Auch wenn die Kritik an Griechenland in Zeiten der Wirtschaftskrise Konjunktur hat: Die Verantwortlichkeit für die Zustände und das menschliche Leid liegt im europäischen System der Flüchtlings- und Migrationsabwehr. Insbesondere Deutschland, welches im wesentlichen über keine EU-Außengrenze verfügt, hat dieses System der Verantwortungslosigkeit vorangetrieben und zählt zu den Hauptprofiteuren. Doch auch in Deutschland ist Dublin II nicht mehr unumstritten. Seit mehreren Jahren dokumentieren Menschenrechtsorganisationen wie Pro Asyl oder Human Rights Watch die Verletzung elementarer Flüchtlings- und Menschenrechte in Griechenland. Im Sommer 2009 gelang es während des Nobordercamps auf Lesbos, Bilder des Flüchtlingsgefängnisses Pagani einer breiten Öffentlichkeit, auch in Deutschland, zugänglich zu machen.

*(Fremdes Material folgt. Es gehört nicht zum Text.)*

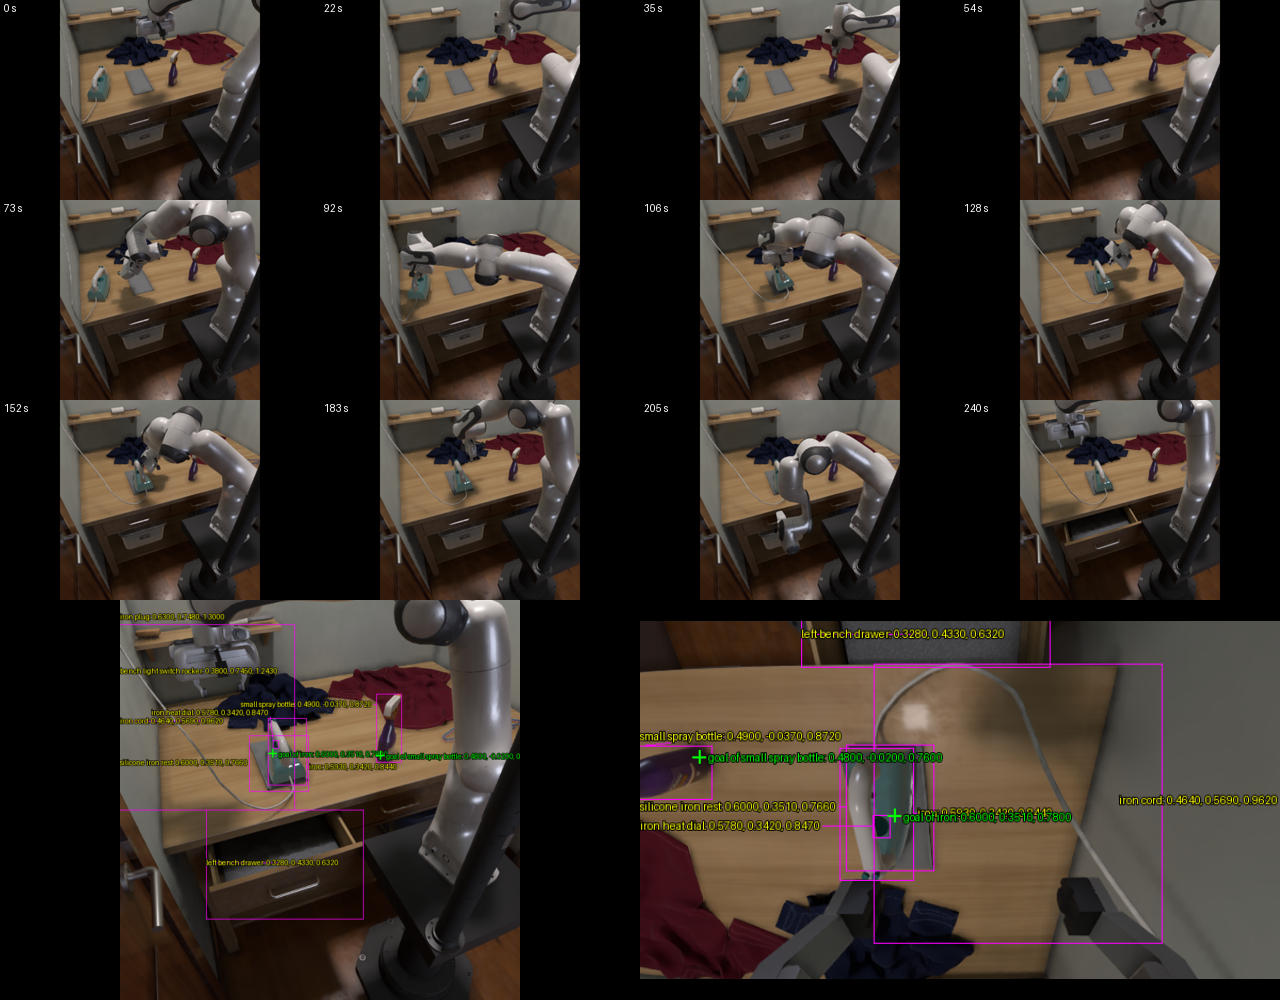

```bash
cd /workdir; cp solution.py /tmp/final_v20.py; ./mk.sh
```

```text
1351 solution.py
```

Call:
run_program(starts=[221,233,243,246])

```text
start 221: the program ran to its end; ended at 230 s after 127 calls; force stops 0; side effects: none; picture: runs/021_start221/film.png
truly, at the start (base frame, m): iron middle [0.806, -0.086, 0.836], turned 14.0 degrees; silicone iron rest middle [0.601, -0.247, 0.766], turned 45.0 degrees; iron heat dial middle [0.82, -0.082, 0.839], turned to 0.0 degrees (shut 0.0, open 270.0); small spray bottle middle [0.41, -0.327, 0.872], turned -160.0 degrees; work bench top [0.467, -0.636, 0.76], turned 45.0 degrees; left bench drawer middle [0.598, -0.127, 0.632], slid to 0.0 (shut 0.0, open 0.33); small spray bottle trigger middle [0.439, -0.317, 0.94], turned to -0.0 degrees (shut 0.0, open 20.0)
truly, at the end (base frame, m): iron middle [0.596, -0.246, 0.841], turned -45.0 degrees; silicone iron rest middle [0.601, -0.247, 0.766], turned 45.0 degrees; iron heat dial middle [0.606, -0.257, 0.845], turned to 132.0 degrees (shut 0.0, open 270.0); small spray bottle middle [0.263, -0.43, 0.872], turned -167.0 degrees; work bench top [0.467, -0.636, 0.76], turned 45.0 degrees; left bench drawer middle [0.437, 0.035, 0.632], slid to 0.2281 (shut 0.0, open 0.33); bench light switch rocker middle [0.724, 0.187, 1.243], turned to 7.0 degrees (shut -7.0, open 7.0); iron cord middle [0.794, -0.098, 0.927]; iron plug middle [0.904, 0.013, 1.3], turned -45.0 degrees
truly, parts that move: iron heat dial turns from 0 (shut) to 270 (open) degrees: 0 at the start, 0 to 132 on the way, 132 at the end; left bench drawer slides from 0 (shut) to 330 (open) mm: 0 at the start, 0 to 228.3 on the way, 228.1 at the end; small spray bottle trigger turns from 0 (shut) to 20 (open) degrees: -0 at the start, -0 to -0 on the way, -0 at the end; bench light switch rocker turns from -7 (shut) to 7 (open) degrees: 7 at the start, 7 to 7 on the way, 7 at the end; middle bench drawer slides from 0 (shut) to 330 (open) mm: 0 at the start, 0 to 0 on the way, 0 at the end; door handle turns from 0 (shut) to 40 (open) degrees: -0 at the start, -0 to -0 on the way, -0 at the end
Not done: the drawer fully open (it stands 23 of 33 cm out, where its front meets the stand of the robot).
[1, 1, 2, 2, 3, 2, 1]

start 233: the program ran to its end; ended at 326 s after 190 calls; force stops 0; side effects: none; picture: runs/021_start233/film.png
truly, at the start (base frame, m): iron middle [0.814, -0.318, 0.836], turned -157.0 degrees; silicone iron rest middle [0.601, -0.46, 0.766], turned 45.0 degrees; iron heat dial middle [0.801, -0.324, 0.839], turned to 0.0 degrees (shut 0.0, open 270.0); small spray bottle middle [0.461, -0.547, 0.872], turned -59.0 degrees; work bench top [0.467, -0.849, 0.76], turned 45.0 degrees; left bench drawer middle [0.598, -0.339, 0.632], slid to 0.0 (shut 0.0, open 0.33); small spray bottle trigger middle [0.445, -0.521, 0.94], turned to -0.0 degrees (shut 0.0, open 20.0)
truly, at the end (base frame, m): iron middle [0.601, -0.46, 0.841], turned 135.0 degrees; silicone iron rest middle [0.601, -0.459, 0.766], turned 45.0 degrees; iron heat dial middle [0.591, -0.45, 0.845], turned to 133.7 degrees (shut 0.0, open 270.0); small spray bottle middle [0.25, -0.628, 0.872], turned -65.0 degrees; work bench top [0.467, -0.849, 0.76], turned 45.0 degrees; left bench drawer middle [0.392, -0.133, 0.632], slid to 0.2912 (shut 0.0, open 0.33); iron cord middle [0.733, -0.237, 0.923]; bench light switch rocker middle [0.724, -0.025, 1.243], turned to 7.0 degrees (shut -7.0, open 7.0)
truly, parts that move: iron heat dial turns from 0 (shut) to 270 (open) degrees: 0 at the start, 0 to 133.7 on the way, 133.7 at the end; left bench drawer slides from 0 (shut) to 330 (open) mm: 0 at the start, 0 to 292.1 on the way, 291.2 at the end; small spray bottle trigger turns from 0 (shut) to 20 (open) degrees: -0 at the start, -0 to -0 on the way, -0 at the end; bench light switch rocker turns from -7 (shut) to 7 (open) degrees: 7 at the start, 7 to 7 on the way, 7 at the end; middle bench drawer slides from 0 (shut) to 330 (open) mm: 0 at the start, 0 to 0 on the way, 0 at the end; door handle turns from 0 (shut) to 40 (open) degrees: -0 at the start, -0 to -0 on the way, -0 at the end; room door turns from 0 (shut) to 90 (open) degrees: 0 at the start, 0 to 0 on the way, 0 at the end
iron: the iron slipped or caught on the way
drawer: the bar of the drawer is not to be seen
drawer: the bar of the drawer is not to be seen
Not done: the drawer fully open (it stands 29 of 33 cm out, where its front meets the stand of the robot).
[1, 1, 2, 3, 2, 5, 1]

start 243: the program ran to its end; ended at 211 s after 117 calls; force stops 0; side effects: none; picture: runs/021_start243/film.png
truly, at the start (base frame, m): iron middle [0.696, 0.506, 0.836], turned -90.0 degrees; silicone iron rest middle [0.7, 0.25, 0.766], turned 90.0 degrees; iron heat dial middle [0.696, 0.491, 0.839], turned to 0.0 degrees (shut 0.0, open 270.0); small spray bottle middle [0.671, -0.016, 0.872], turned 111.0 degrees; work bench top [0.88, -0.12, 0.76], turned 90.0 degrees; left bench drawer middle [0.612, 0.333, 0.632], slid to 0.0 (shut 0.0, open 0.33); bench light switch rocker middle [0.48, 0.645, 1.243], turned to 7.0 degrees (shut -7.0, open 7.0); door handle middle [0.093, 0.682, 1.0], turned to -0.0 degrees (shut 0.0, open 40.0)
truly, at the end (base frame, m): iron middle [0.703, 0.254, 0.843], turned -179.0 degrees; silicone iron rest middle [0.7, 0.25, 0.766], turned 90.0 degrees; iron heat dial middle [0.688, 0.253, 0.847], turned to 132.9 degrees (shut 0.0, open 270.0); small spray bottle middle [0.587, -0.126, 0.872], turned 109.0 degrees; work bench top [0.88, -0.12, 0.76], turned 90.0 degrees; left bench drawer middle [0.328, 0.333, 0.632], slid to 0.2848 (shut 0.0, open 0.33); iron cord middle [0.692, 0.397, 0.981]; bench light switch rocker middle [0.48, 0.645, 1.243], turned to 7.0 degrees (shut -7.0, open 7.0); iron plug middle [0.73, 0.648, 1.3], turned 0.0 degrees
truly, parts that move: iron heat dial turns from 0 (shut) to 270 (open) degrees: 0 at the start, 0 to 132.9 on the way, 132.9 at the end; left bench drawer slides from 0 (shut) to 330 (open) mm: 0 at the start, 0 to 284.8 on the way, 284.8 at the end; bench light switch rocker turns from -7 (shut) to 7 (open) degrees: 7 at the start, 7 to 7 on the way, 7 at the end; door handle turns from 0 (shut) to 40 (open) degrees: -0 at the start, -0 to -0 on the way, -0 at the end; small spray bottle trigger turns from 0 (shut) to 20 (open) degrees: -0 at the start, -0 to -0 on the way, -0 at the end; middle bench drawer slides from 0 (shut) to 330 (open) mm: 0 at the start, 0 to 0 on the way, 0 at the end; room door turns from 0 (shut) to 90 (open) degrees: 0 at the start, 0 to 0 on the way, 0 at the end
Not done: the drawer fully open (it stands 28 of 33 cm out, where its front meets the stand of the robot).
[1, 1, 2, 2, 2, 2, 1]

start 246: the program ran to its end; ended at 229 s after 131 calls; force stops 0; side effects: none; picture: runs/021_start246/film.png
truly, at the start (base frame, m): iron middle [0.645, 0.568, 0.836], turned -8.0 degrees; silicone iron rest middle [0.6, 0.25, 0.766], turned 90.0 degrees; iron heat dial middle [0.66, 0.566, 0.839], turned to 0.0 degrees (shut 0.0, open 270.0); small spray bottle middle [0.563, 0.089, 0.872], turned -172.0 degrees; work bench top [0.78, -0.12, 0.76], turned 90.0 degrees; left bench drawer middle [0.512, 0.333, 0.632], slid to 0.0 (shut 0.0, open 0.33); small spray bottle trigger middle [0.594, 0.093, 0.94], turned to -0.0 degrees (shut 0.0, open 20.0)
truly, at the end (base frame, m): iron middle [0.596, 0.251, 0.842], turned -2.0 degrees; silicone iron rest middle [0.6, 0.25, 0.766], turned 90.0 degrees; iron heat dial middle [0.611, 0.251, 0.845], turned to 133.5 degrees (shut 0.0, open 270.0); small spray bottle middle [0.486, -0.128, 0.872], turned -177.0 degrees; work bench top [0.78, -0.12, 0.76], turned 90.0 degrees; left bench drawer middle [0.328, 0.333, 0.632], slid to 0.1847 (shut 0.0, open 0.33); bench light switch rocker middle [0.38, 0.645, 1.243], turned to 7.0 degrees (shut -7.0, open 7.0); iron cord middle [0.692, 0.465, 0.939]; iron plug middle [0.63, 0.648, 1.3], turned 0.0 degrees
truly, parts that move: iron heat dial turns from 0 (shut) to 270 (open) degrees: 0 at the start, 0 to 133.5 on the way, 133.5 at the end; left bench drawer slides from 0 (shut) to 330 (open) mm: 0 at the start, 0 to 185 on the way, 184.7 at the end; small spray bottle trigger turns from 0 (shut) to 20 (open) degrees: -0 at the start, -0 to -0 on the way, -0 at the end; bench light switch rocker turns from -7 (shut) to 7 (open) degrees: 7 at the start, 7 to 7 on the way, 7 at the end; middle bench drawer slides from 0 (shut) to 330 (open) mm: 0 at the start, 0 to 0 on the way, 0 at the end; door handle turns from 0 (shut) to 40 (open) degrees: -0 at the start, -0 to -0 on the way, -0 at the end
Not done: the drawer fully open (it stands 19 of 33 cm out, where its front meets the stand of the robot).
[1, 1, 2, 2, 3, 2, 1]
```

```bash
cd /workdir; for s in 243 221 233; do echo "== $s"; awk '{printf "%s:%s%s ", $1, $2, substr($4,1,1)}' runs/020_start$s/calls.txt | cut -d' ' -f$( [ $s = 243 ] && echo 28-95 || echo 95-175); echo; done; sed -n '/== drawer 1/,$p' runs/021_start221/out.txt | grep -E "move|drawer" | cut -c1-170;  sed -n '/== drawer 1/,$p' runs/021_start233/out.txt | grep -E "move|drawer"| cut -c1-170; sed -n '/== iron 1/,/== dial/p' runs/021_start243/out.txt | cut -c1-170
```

Diese Aufklärungsarbeit hat nun auch ihren juristischen Niederschlag gefunden. In einer spektakulären Eilentscheidung hat das Bundesverfassungsgericht am 8. September 2009 eine erste Dublin II-Abschiebung nach Griechenland ausgesetzt, und diese Rechtssprechung seitdem auch fortgesetzt. Neben prozessualen Erwägungen steht für das Bundesverfassungsgericht vor allem die Frage zur Klärung an, ob die Dublin II-Verordnung einen Verstoß gegen den europarechtlichen Grundsatz der Solidarität darstellt. Damit ist der zentrale Mechanismus der Ungleichverteilung in Frage gestellt, Dublin II steht auf der Kippe.
Bundesregierung will Dublin II nicht aufgeben
Dem Urteil folgend haben Bayern und Baden-Württemberg die Dublin II-Abschiebungen nach Griechenland ausgesetzt und viele Verwaltungsgerichte haben Eilanträgen gegen drohende Überstellungen stattgegeben. Das Bundesinnenministerium hält dagegen und übt massiven Druck auf die Länderinnenministerien aus, auf gar keinen Fall Abschiebungen nach Griechenland generell zu stoppen. Auch die dem Bundesinnenministerium unterstellte Bundespolizei führt in ihrem Zuständigkeitsbereich weiter Abschiebungen nach Griechenland durch. Das Bundesamt für Migration und Flüchtlinge bemüht sich nun, nach langem Leugnen der Zustände in Griechenland, einen Dublin II-konformen Ausweg aus der Misere zu finden. Die Bundesregierung will also mit aller Macht an Dublin II festhalten.
Für uns ist jedoch klar: Dublin II ist ein bürokratisches Monster, bei dem es nicht darum geht, Flüchtlingen Schutz vor Verfolgung zu gewähren, vielmehr wird Verantwortungslosigkeit der zentraleuropäischen Staaten auf dem Rücken der Flüchtlinge ausgetragen. Wir dokumentieren in dieser Zeitung daher die bittere Realität des europäische System der Flüchtlingsabwehr und der Dublin II-Regelung. Sie ist ein Appell zum Handeln gegen dieses zutiefst ungerechte und unmenschliche System und ein Aufruf zur Solidarität mit den betroffenen Flüchtlingen, an der Außengrenze, im Transit und auch in Deutschland.